Prazeres Circunstanciais

Prazeres Circunstanciais

Sinopse: Em “Prazeres Circunstanciais”, o cineasta Lewis Klahr traz um novo ciclo de seis filmes curtos, onde manipula materiais de origem contemporâneos para contemplar poderosamente o atual zeitgeist.
Direção: Lewis Klahr
Título Original: Circumstancial Pleasures (2020)
Gênero: Experimental
Duração: 1h 5min
País: Estados Unidos

Prazeres Circunstanciais

Filme de Plástico

Desde a sinopse, “Prazeres Circunstanciais” traz o experiente realizador e professor norte-americano Lewis Klahr em sua firme proposta de contemplação do atual zeitgeist. Todavia, vale uma observação existencial sobre nossa total falta de controle sobre o zeitgeist dos últimos tempos, principalmente a partir de março deste ano. Uma sociedade que se viu impedida de realizar trocas diretas, que precisou se adaptar a desenvolver quase todas as suas atividades dentro de casa, através de um ecrã. Porém, o cineasta nos fornece ferramentas de consolidação do momento no qual passamos – e que, no caso dos Estados Unidos, terá em 2020 dois grandes eventos fundamentais.

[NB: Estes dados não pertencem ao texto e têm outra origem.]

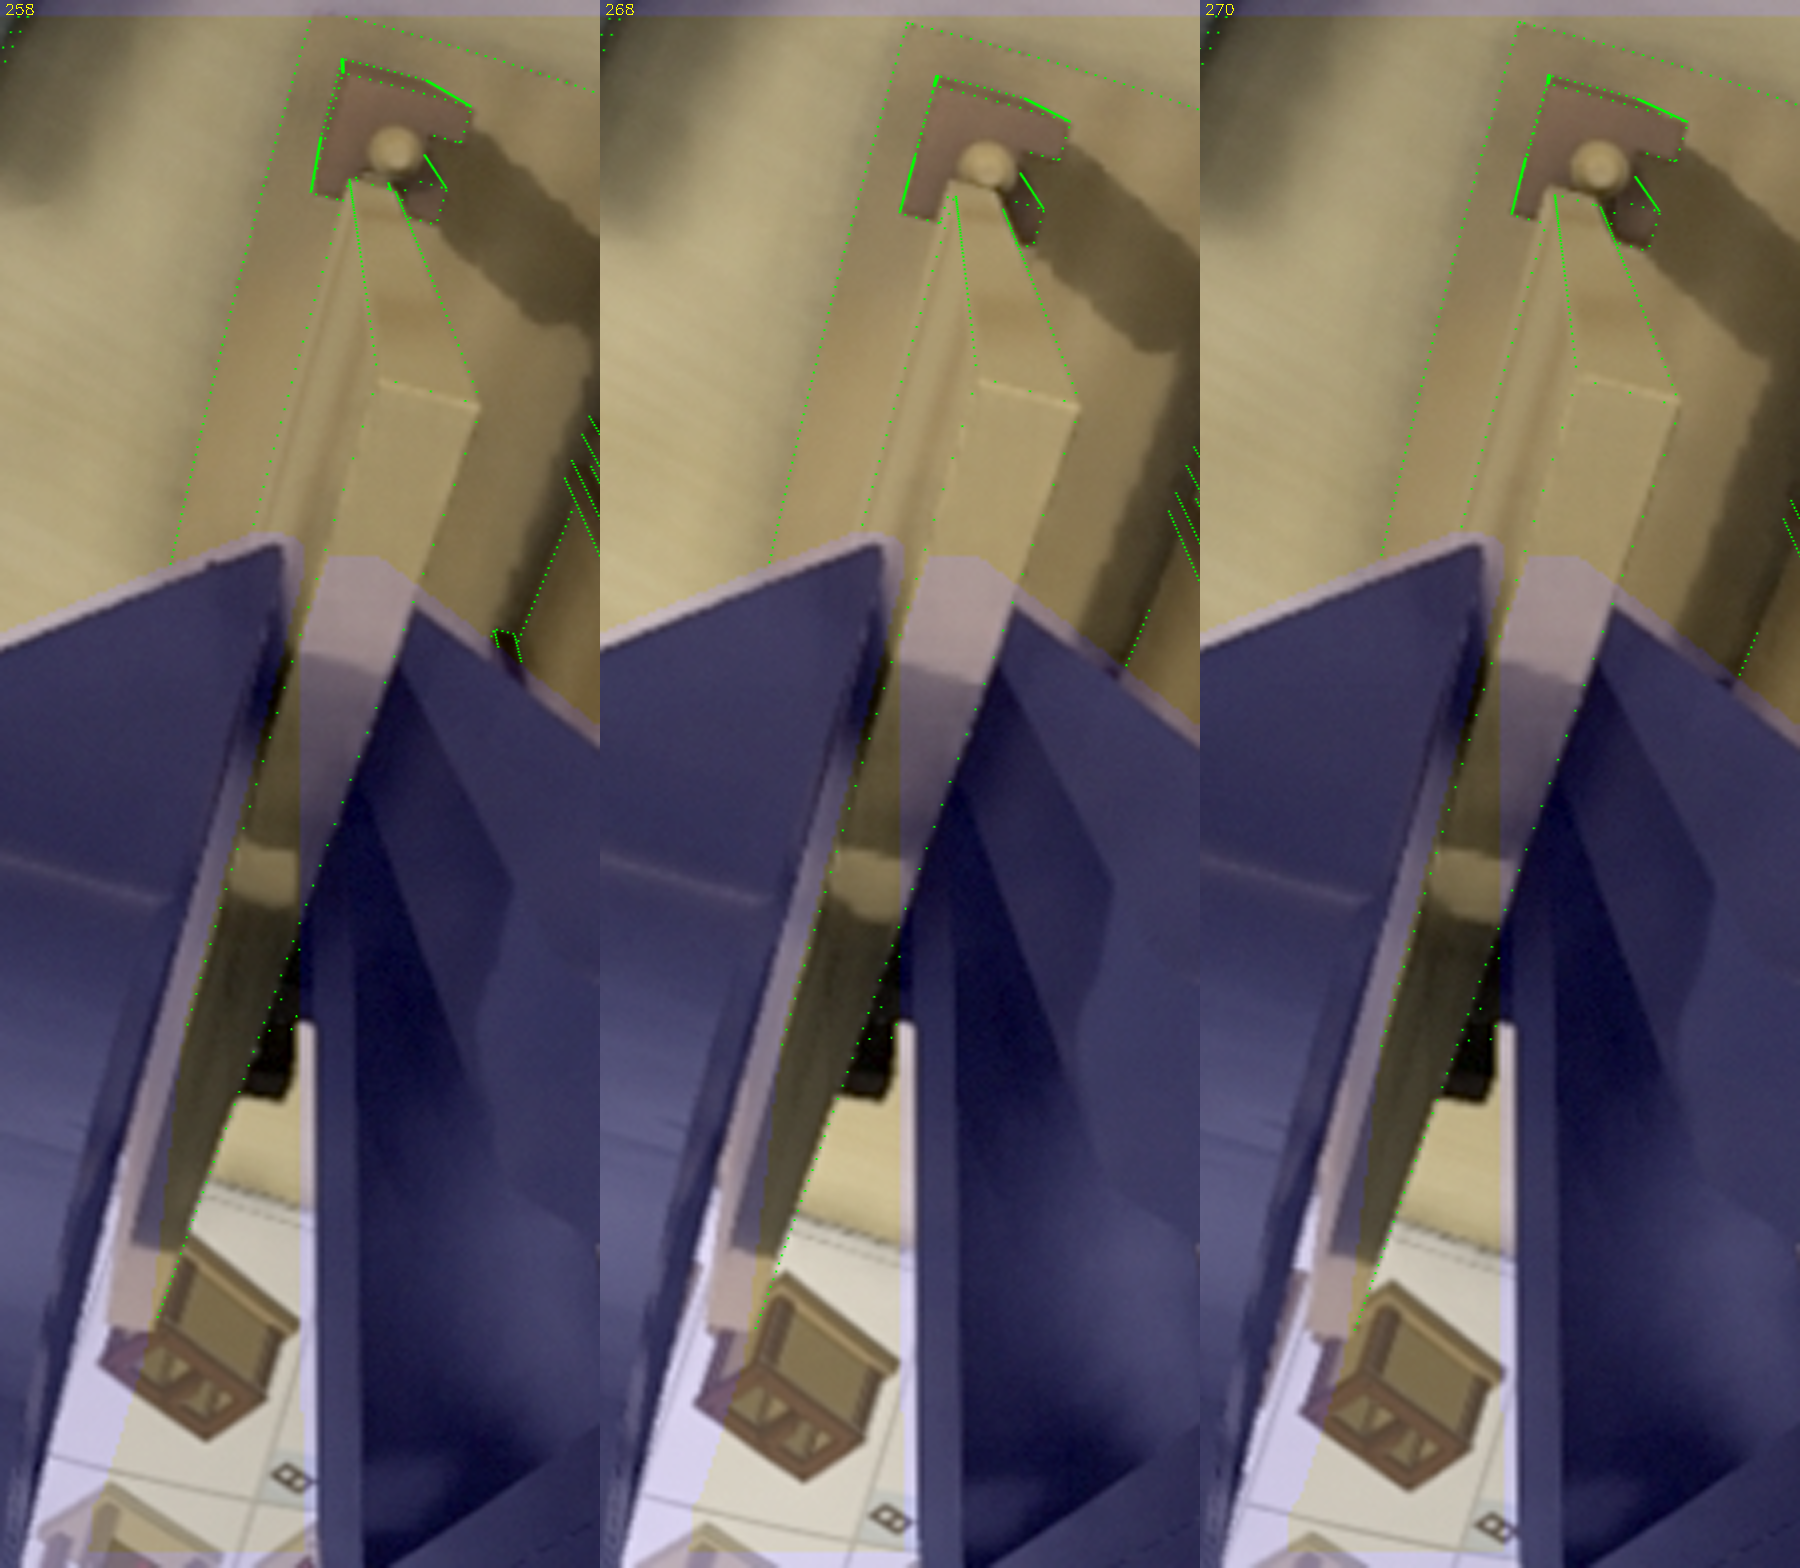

O primeiro já passou, ocorreu de forma espontânea. O movimento Black Lives Matter, que há alguns anos vem aumentado sua penetração nos debates públicos, explodiu de vez com o assassinato de George Floyd pelo policial Derek Chauvin, em Minneapolis. O filme de Klahr não poderia deixar de abordar a questão racial em suas colagens – mesmo que ela surja de maneira residual, já que a intenção da criação aqui pareça seguir o viés mais econômico. Portanto, a tensão relacionada à raça aparece por força dos indicadores sociais, também expressão velada do racismo da sociedade norte-americana.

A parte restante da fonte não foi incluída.